St. Jude Medical Gains FDA Approval of Industry’s First Quadripolar Pacing System
January 26, 2012 — St. Jude Medical recently announced U.S. Food and Drug Administration (FDA) approval of its Unify Quadra cardiac resynchronization therapy defibrillator (CRT-D) and Quartet left ventricular quadripolar pacing lead.
The Unify Quadra CRT-D and Quartet lead offer physicians the ability to effectively and efficiently manage the ever-changing needs of patients with heart failure. The system integrates multiple pacing configurations and tailored therapy features that enable physicians to optimize the system at implant and follow-up, as well as better manage common pacing complications without having to surgically reposition the lead. The system is also approved for remote patient management utilizing the Merlin.net Patient Care Network.

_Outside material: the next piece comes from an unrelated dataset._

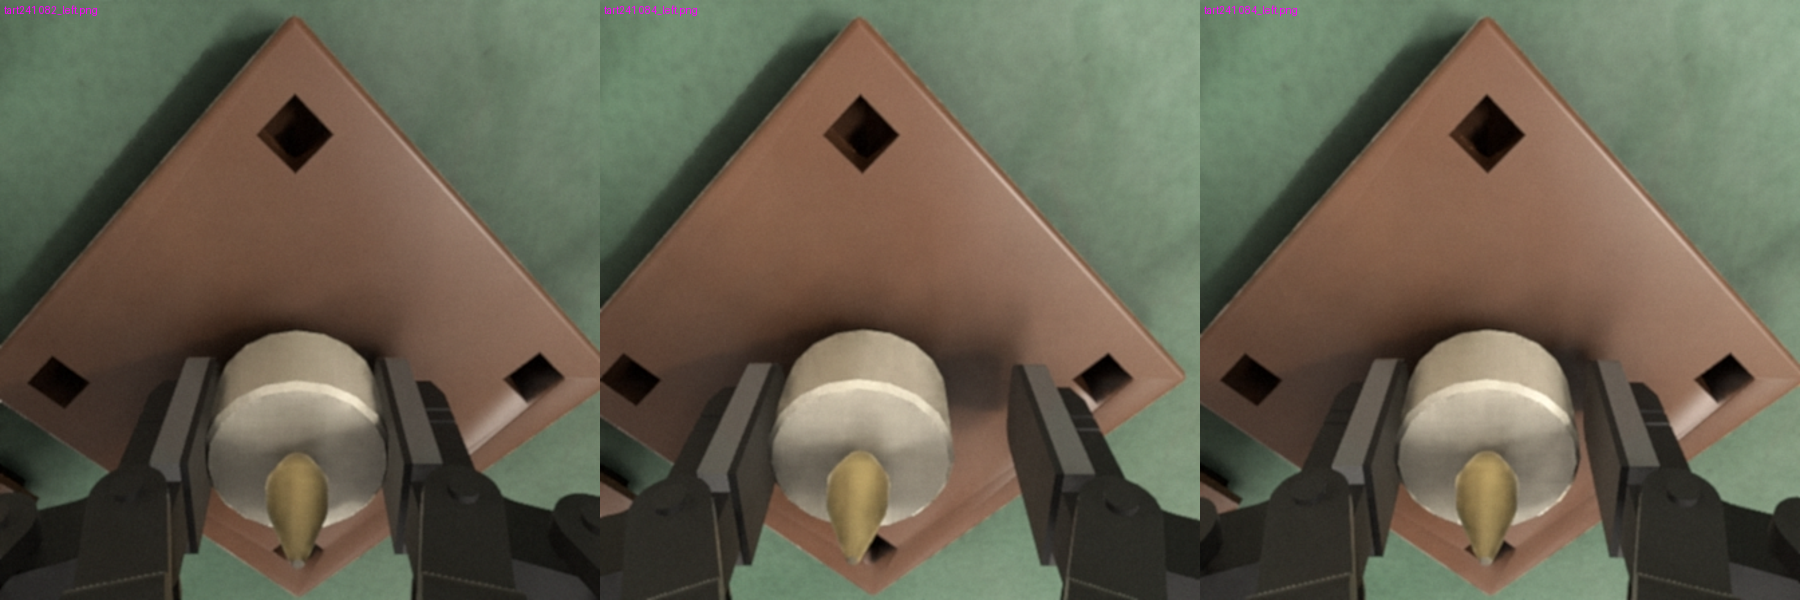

The Quartet lead – used as part of the Unify Quadra system – features four electrodes spaced over 4.7 cm, enabling up to 10 pacing configurations. Multiple pacing configurations allow the physician to implant the lead in the most stable position without making trade-offs in electrical performance. This includes pacing closer to the base of the left ventricle, which recent studies associate with better patient outcomes, and which may be more difficult with traditional bipolar leads. The quadripolar pacing electrodes also provide physicians more options to optimize CRT performance, such as pacing around scar tissue in the heart and avoiding the most common pacing complications. The many benefits conferred from the Quartet lead’s unconventional pacing have been demonstrated by implanters around the world and reported in a number of published studies.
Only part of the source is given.